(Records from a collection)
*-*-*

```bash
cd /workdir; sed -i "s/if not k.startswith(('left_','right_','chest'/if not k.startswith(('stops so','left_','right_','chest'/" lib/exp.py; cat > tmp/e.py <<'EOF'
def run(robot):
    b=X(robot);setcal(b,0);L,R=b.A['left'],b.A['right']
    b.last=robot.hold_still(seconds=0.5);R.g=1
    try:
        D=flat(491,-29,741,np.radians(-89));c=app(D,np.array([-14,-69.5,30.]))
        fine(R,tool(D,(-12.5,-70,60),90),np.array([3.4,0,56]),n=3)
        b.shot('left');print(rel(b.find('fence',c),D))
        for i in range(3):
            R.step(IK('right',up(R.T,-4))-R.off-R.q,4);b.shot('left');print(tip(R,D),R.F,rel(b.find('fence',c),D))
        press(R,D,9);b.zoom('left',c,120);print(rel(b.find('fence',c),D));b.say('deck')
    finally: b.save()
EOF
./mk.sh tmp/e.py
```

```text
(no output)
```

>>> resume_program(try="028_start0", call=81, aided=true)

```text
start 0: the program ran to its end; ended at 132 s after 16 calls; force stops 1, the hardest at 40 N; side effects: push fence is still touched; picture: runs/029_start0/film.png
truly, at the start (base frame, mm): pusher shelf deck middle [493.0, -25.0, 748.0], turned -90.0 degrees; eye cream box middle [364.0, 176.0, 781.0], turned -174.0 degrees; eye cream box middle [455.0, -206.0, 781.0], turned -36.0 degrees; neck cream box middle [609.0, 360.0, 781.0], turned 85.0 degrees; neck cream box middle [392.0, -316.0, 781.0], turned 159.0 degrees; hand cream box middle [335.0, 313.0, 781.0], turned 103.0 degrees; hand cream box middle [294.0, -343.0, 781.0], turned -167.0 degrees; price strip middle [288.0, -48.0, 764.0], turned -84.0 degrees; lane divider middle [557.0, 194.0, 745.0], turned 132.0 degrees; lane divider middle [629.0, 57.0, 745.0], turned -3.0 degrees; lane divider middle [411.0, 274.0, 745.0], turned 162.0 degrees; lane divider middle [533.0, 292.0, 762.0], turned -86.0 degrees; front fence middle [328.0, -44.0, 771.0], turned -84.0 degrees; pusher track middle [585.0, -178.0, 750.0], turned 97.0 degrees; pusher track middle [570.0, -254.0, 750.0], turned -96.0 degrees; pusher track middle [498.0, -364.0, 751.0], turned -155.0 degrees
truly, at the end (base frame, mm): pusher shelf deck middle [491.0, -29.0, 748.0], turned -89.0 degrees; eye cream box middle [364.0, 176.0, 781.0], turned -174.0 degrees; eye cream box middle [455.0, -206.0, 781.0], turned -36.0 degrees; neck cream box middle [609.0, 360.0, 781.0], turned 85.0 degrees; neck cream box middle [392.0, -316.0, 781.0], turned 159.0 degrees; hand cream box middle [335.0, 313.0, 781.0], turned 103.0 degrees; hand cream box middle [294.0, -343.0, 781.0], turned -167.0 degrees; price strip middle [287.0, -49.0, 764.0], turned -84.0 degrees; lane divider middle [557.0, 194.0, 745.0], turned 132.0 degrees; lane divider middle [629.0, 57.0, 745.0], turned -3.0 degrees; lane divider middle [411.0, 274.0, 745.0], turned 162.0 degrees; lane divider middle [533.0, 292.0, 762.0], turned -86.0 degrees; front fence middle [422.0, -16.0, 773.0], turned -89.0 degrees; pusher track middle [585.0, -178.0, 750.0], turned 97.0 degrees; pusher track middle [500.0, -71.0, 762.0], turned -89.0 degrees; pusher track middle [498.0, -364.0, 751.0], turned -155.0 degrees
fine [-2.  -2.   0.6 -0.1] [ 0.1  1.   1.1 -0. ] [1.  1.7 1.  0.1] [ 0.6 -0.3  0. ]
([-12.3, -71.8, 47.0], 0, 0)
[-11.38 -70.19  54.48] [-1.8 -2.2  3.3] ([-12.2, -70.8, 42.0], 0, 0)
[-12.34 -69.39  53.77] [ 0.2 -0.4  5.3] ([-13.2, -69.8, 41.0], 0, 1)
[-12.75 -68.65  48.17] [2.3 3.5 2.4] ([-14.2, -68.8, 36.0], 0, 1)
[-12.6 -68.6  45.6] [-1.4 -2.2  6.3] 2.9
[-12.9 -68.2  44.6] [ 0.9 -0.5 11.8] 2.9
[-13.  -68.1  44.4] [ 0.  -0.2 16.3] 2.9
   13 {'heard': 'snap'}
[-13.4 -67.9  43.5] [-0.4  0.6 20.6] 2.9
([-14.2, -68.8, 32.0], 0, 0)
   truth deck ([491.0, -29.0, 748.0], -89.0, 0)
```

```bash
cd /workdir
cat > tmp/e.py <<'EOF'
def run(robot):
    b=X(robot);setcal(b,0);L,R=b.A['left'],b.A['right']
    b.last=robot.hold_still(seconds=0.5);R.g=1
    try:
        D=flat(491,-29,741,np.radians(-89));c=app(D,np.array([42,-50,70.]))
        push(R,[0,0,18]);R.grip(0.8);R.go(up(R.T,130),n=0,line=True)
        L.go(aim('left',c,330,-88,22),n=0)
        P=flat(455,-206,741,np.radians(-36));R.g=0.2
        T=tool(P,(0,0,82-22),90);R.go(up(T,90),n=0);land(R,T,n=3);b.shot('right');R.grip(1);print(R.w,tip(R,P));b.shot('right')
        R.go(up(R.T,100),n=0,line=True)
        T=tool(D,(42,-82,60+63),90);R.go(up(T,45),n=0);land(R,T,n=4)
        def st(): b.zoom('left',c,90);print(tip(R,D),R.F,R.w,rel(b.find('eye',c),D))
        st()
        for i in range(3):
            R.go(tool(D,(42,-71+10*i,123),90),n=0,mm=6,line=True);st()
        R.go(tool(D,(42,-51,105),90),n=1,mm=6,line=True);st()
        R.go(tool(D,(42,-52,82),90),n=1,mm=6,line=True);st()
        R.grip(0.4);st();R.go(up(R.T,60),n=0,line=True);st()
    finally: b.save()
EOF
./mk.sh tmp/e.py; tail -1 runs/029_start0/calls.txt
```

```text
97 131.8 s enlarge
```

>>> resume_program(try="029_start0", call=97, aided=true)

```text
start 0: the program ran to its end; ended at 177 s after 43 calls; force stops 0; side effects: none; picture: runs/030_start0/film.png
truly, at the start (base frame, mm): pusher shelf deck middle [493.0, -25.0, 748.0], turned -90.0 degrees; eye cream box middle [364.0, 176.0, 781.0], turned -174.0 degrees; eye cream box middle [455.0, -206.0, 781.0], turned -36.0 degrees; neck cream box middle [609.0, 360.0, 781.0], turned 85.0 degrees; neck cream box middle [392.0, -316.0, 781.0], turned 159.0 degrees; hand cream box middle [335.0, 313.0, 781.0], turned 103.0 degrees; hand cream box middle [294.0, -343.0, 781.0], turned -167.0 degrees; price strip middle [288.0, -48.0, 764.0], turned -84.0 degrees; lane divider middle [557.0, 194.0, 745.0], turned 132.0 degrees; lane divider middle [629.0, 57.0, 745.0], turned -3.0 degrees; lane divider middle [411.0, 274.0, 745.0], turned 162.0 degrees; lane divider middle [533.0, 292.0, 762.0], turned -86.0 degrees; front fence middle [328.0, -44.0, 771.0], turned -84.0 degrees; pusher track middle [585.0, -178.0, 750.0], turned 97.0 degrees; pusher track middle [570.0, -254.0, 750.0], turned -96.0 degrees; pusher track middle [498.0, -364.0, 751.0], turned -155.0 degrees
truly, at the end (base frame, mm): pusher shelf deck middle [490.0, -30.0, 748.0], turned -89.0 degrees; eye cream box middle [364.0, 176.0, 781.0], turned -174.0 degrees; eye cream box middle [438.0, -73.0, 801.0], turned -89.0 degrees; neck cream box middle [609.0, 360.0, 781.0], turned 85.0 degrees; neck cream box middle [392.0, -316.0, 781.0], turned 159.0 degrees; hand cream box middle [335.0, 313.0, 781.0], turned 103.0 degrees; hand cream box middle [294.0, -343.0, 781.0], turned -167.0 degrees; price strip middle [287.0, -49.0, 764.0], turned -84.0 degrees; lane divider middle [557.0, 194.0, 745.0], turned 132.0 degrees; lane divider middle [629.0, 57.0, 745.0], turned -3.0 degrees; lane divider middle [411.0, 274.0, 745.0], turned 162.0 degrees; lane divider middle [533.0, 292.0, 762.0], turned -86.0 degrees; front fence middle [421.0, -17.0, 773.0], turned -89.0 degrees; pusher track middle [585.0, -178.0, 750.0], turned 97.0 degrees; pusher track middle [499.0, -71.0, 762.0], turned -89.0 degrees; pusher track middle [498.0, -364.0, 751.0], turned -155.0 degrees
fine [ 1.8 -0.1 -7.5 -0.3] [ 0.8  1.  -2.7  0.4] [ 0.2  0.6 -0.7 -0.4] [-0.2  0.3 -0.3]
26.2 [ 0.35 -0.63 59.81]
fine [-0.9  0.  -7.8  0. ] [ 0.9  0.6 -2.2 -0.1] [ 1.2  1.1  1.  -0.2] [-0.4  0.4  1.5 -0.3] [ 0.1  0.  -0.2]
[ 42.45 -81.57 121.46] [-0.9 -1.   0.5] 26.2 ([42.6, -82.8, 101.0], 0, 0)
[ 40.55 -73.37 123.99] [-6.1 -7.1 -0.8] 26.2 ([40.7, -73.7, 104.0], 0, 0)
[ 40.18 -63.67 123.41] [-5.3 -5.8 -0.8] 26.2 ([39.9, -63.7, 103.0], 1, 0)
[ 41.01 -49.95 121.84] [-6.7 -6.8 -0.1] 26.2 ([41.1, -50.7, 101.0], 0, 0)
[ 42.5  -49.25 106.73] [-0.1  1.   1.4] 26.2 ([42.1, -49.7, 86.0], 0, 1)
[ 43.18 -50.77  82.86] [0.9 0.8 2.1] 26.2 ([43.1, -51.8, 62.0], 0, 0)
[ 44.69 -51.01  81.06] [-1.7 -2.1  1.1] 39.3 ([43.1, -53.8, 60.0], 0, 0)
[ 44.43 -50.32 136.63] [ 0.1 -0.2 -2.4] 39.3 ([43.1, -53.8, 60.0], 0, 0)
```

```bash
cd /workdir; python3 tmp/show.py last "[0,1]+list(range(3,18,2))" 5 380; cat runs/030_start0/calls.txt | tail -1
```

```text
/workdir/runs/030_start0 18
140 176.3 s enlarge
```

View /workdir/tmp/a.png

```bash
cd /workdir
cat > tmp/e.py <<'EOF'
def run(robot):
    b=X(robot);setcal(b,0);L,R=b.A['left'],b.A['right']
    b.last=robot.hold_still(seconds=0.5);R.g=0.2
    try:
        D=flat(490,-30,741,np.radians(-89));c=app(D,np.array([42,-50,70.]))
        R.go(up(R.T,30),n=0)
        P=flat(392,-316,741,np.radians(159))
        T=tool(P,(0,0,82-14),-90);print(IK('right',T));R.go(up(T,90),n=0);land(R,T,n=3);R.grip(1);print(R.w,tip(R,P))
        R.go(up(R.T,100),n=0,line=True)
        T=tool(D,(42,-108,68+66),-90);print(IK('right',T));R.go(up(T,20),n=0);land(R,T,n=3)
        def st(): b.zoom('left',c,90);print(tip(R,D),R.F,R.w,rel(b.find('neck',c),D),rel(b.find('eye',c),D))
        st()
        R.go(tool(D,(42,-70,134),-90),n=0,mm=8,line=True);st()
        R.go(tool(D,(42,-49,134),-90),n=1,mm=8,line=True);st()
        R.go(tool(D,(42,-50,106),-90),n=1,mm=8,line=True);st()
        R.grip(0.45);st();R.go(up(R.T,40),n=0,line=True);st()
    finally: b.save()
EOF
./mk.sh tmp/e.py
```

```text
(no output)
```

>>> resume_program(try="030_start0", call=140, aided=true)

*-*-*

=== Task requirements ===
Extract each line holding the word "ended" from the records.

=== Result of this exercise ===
start 0: the program ran to its end; ended at 132 s after 16 calls; force stops 1, the hardest at 40 N; side effects: push fence is still touched; picture: runs/029_start0/film.png
start 0: the program ran to its end; ended at 177 s after 43 calls; force stops 0; side effects: none; picture: runs/030_start0/film.png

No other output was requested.